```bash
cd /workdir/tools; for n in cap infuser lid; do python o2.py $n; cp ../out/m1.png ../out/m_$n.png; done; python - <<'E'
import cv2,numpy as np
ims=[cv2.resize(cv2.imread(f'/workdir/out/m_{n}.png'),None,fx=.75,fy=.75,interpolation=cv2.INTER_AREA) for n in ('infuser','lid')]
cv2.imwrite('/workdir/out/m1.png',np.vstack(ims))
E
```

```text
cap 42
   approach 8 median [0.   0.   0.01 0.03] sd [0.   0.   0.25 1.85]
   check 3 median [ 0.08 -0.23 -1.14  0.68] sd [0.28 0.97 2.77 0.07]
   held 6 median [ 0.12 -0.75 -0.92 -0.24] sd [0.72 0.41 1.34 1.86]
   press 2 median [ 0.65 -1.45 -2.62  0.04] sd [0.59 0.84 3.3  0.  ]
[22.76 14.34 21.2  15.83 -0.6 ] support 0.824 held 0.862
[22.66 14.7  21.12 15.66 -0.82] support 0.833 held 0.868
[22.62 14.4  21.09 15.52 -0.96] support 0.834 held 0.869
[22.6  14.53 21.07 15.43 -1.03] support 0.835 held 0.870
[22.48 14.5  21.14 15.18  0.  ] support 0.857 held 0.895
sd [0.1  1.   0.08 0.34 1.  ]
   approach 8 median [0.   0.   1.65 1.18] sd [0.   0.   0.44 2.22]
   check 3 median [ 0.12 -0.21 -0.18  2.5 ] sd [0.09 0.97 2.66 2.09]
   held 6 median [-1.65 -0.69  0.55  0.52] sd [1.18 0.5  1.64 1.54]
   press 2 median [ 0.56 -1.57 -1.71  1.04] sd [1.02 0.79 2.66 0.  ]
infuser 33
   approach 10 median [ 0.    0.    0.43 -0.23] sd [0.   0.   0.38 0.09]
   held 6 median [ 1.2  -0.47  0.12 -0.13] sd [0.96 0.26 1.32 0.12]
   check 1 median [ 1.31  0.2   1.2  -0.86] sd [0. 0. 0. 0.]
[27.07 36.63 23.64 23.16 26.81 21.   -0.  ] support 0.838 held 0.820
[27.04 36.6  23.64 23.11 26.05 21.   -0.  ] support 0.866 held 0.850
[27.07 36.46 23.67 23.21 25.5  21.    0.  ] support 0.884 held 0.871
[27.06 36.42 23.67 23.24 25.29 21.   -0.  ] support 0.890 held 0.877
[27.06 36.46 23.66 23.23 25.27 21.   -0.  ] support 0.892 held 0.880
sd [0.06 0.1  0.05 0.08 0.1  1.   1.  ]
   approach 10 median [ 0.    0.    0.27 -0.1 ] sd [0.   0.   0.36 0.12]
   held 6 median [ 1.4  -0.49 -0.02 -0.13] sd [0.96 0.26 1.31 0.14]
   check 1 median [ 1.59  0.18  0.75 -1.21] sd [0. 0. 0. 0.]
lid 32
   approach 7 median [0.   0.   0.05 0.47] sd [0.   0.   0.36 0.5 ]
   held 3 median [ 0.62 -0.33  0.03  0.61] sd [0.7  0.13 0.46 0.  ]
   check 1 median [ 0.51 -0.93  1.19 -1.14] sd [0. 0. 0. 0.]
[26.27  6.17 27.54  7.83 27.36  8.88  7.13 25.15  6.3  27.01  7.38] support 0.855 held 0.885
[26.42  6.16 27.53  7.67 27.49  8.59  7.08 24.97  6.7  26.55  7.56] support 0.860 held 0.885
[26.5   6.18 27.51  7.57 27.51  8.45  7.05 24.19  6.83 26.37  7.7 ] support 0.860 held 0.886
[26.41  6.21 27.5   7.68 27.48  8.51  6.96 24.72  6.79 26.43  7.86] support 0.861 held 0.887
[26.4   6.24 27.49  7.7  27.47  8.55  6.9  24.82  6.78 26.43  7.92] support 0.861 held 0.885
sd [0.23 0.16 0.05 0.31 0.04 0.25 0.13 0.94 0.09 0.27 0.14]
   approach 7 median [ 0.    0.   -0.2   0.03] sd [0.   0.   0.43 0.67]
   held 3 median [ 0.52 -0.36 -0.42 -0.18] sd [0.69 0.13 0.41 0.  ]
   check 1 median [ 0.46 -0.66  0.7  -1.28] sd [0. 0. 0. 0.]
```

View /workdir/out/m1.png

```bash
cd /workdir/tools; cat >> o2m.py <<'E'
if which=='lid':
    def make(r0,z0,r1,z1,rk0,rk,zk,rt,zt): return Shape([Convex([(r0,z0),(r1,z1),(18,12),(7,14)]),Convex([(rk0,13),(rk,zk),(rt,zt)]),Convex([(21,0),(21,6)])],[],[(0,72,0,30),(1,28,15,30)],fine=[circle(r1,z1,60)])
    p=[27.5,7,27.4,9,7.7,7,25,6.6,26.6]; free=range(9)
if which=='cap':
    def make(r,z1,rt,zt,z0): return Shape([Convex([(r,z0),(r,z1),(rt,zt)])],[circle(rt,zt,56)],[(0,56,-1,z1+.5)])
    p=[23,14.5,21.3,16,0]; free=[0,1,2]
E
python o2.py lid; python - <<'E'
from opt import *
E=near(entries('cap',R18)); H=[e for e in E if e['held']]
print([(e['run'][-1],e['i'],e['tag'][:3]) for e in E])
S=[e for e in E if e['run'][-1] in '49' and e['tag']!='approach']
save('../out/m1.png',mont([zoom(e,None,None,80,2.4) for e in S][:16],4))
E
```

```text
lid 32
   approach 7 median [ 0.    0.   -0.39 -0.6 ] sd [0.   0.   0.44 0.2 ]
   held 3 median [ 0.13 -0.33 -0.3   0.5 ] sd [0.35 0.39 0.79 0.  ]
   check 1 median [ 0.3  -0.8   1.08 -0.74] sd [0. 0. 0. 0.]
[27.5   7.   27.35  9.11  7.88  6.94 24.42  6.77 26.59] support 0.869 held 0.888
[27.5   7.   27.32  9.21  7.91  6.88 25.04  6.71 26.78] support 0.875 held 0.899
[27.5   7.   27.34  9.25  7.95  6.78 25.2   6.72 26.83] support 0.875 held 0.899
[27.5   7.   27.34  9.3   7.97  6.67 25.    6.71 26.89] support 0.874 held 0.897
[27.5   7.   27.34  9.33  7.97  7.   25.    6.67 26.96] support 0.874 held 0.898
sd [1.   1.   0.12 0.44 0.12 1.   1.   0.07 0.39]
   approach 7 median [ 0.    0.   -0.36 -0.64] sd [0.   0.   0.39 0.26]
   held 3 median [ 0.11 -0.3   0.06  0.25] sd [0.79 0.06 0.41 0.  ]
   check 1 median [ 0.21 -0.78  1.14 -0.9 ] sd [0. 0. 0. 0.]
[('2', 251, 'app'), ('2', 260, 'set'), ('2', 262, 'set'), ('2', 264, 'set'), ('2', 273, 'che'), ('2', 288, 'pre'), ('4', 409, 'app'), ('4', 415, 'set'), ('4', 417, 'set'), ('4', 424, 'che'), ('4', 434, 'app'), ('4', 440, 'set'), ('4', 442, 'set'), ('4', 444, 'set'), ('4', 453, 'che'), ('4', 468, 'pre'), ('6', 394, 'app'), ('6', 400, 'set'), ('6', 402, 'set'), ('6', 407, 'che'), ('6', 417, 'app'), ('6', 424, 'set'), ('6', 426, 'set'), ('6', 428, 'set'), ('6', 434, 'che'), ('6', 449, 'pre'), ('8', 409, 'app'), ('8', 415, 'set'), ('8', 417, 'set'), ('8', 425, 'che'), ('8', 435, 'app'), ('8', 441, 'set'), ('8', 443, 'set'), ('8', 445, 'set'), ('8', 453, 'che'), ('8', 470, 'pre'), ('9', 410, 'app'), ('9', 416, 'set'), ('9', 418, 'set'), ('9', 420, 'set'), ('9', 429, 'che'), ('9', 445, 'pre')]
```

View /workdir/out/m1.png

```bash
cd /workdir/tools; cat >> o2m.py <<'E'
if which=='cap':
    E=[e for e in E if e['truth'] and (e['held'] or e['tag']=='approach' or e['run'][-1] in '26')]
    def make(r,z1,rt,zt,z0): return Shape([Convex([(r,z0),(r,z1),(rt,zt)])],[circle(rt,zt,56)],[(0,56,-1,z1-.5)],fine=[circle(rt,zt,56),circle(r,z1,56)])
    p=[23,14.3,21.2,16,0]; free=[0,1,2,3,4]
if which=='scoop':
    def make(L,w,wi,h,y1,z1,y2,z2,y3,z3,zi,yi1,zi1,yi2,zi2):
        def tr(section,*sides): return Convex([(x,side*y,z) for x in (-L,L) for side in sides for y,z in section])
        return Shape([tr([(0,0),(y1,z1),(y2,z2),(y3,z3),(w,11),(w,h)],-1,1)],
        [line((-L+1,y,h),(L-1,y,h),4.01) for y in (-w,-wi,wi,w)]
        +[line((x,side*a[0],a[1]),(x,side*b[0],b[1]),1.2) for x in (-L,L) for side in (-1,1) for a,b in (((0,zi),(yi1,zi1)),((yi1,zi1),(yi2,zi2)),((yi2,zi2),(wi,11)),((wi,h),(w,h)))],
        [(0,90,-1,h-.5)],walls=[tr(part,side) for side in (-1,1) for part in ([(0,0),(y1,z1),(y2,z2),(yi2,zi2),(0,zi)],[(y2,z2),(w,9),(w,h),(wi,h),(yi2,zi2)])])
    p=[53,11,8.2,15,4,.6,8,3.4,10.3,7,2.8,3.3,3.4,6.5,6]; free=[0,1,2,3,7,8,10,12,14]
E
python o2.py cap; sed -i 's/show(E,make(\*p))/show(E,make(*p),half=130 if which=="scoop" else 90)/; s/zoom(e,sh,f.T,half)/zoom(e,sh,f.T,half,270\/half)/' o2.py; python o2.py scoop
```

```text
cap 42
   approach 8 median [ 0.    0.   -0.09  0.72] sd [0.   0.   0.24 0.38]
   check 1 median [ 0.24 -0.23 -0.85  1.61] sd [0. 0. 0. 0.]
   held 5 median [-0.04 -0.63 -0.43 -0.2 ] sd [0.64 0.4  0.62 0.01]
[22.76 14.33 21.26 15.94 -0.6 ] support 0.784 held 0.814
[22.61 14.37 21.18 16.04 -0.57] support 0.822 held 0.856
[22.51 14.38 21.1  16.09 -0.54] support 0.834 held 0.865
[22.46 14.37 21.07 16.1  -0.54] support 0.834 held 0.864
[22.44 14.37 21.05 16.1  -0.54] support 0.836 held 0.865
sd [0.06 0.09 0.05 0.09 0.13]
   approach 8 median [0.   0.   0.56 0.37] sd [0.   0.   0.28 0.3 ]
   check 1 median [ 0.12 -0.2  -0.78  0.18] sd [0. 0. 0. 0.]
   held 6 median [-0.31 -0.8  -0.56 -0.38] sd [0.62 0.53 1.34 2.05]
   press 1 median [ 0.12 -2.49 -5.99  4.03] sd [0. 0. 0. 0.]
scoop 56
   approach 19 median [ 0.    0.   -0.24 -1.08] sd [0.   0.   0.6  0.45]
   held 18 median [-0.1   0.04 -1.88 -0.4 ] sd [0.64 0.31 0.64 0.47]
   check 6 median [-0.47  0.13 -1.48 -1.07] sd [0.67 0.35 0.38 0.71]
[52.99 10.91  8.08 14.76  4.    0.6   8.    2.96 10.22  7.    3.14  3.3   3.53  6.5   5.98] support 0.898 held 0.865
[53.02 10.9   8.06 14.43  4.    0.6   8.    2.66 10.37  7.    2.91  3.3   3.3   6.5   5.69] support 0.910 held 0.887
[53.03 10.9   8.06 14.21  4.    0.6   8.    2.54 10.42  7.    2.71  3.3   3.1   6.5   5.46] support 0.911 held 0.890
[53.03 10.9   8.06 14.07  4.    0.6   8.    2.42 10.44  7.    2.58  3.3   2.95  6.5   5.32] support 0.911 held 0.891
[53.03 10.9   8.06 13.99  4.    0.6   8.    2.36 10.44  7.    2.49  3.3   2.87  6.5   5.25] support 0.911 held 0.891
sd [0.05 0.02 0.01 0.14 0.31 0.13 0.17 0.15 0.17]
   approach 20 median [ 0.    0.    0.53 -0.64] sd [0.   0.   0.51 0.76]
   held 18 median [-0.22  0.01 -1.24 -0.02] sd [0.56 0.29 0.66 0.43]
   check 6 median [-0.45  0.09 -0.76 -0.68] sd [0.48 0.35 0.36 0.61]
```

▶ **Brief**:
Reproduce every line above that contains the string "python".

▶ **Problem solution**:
cd /workdir/tools; for n in cap infuser lid; do python o2.py $n; cp ../out/m1.png ../out/m_$n.png; done; python - <<'E'
python o2.py lid; python - <<'E'
python o2.py cap; sed -i 's/show(E,make(\*p))/show(E,make(*p),half=130 if which=="scoop" else 90)/; s/zoom(e,sh,f.T,half)/zoom(e,sh,f.T,half,270\/half)/' o2.py; python o2.py scoop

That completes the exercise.